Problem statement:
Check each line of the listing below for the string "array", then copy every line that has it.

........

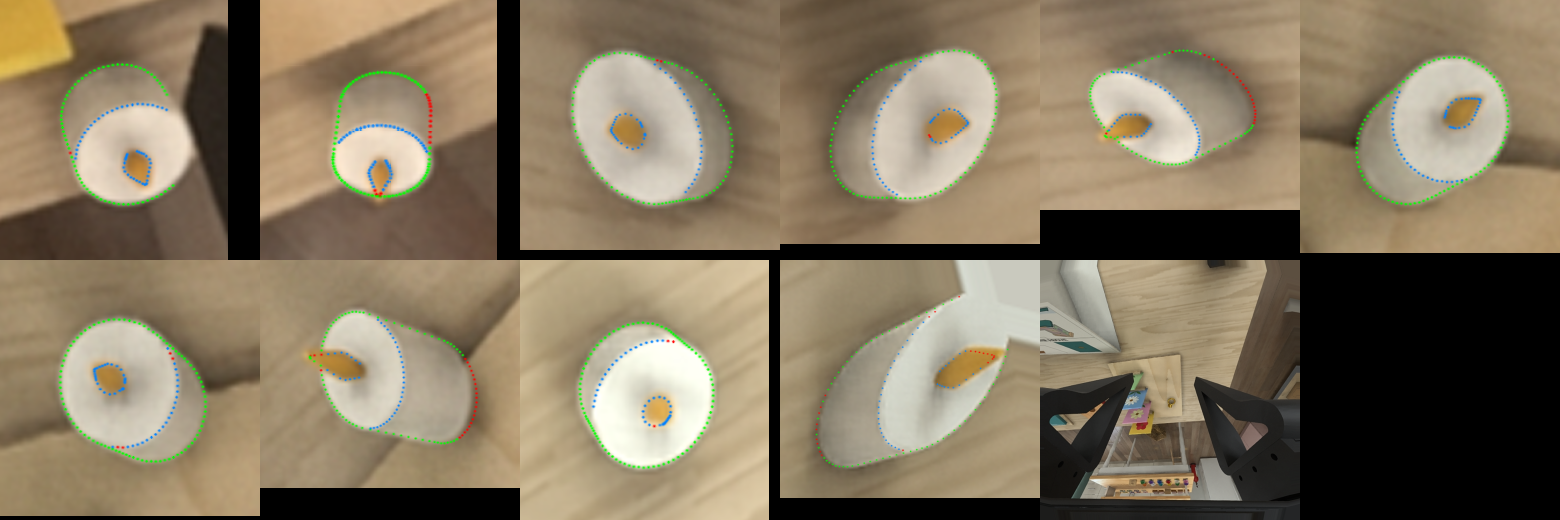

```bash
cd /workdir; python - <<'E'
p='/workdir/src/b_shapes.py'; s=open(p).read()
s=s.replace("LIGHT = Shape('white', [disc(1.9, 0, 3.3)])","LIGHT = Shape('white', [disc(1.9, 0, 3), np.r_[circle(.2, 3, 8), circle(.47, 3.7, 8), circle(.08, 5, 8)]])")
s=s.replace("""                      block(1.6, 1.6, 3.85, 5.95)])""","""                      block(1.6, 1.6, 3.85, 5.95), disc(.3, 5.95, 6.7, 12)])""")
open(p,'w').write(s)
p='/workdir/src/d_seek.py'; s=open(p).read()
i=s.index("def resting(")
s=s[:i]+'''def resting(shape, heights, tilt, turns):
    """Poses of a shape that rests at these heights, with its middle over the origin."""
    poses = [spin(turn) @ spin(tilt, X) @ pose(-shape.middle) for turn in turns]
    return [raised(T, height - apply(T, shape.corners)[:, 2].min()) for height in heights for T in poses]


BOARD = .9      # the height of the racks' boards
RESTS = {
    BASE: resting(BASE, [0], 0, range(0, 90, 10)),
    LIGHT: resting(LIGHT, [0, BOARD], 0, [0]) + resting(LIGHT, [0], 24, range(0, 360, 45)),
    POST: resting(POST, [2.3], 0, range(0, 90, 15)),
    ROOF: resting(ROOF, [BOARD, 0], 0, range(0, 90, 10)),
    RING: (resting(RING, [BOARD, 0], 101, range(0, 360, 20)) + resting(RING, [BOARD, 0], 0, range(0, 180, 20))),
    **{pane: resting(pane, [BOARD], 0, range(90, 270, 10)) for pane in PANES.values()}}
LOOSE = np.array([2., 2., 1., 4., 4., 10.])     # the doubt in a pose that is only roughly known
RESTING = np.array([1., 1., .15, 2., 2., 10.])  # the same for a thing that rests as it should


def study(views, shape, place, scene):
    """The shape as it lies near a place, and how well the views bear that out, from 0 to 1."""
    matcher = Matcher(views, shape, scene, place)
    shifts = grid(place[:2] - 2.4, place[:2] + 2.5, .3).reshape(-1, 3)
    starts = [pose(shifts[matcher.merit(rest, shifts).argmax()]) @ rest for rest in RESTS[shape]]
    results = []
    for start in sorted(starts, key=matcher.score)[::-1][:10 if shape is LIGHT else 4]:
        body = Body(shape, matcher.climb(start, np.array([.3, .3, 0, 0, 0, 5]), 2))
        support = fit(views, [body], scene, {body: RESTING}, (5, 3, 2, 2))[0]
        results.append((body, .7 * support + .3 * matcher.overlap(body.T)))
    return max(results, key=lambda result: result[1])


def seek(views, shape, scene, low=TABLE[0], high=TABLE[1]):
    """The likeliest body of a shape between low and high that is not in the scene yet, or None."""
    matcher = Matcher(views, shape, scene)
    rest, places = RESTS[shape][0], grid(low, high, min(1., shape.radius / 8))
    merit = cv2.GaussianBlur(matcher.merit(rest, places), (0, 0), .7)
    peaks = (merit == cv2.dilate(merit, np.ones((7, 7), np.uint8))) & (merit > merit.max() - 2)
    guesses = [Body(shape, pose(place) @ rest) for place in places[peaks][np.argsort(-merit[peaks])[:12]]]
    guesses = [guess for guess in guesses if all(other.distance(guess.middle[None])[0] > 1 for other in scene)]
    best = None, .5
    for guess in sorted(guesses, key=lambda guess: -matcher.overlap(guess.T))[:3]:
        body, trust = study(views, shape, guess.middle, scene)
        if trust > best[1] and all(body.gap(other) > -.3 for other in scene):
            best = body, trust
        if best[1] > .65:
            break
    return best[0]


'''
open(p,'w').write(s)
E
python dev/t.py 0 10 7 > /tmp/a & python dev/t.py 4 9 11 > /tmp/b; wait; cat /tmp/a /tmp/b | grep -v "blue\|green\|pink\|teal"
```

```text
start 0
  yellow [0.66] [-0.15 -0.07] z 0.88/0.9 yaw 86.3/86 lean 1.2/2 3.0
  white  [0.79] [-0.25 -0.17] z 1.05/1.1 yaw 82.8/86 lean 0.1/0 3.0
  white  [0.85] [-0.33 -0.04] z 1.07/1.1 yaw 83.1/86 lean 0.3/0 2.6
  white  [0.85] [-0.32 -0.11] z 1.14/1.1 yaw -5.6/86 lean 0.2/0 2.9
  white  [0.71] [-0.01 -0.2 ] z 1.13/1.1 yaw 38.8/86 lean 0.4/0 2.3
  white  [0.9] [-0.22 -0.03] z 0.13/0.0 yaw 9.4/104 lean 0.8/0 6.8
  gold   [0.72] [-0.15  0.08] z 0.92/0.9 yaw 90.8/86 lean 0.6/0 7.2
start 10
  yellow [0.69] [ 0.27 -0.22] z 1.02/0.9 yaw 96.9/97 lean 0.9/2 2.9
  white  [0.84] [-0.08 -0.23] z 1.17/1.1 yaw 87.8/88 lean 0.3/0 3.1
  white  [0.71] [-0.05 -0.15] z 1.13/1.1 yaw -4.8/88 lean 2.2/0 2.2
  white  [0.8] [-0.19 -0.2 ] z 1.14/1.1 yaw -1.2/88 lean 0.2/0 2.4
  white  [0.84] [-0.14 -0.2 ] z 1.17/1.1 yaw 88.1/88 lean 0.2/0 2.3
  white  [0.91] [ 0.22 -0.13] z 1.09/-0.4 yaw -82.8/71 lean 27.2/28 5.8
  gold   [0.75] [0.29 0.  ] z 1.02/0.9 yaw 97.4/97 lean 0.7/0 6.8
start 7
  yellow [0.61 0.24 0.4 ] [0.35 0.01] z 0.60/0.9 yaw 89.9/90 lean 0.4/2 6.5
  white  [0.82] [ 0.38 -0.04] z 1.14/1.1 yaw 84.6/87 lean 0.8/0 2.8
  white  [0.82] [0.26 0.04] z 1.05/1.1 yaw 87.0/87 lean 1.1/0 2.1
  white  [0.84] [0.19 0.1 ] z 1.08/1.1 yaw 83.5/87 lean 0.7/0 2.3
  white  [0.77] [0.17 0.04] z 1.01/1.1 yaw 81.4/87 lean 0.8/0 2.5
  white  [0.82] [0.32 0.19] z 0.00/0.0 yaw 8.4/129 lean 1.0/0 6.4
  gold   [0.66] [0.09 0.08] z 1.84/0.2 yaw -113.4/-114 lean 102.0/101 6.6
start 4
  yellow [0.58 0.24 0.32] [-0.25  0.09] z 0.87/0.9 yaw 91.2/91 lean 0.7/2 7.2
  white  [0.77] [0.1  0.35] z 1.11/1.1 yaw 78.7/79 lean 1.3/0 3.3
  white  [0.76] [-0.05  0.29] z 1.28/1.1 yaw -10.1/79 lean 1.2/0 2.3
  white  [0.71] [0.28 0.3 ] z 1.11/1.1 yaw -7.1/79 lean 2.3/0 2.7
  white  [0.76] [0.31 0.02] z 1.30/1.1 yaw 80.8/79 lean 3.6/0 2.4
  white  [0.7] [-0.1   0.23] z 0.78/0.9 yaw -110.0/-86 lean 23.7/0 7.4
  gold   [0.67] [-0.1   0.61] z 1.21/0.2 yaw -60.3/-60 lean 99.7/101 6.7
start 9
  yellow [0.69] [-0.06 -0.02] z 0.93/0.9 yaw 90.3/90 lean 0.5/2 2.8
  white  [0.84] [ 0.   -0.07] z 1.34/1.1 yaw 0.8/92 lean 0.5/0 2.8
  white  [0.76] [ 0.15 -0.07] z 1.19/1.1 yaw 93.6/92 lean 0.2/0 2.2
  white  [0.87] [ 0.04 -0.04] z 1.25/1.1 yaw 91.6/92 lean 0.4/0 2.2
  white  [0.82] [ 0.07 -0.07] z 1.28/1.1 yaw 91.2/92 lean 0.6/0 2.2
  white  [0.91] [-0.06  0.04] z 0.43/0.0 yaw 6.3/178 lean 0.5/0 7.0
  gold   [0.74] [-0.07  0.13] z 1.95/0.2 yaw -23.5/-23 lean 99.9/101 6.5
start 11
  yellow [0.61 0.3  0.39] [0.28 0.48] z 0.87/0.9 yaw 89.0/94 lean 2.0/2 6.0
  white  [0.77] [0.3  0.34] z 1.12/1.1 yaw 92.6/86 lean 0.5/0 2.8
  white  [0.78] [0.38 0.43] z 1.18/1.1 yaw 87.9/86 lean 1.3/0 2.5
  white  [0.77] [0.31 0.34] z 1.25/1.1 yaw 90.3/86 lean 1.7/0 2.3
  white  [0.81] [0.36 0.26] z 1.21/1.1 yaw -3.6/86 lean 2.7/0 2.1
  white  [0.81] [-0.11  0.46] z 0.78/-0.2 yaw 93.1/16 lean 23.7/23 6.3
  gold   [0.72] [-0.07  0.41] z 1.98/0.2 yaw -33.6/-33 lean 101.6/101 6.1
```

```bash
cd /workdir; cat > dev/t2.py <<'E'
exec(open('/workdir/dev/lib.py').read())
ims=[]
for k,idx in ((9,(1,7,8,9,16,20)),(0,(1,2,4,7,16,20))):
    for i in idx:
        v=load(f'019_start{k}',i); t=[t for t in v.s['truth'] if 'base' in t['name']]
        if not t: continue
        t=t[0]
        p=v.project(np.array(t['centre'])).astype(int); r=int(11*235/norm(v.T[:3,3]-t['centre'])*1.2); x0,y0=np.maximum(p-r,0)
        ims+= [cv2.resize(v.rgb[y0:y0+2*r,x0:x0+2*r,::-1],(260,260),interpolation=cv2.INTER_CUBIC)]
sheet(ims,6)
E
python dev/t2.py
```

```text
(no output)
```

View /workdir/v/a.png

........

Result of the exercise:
LOOSE = np.array([2., 2., 1., 4., 4., 10.])     # the doubt in a pose that is only roughly known
RESTING = np.array([1., 1., .15, 2., 2., 10.])  # the same for a thing that rests as it should
        body = Body(shape, matcher.climb(start, np.array([.3, .3, 0, 0, 0, 5]), 2))
        p=v.project(np.array(t['centre'])).astype(int); r=int(11*235/norm(v.T[:3,3]-t['centre'])*1.2); x0,y0=np.maximum(p-r,0)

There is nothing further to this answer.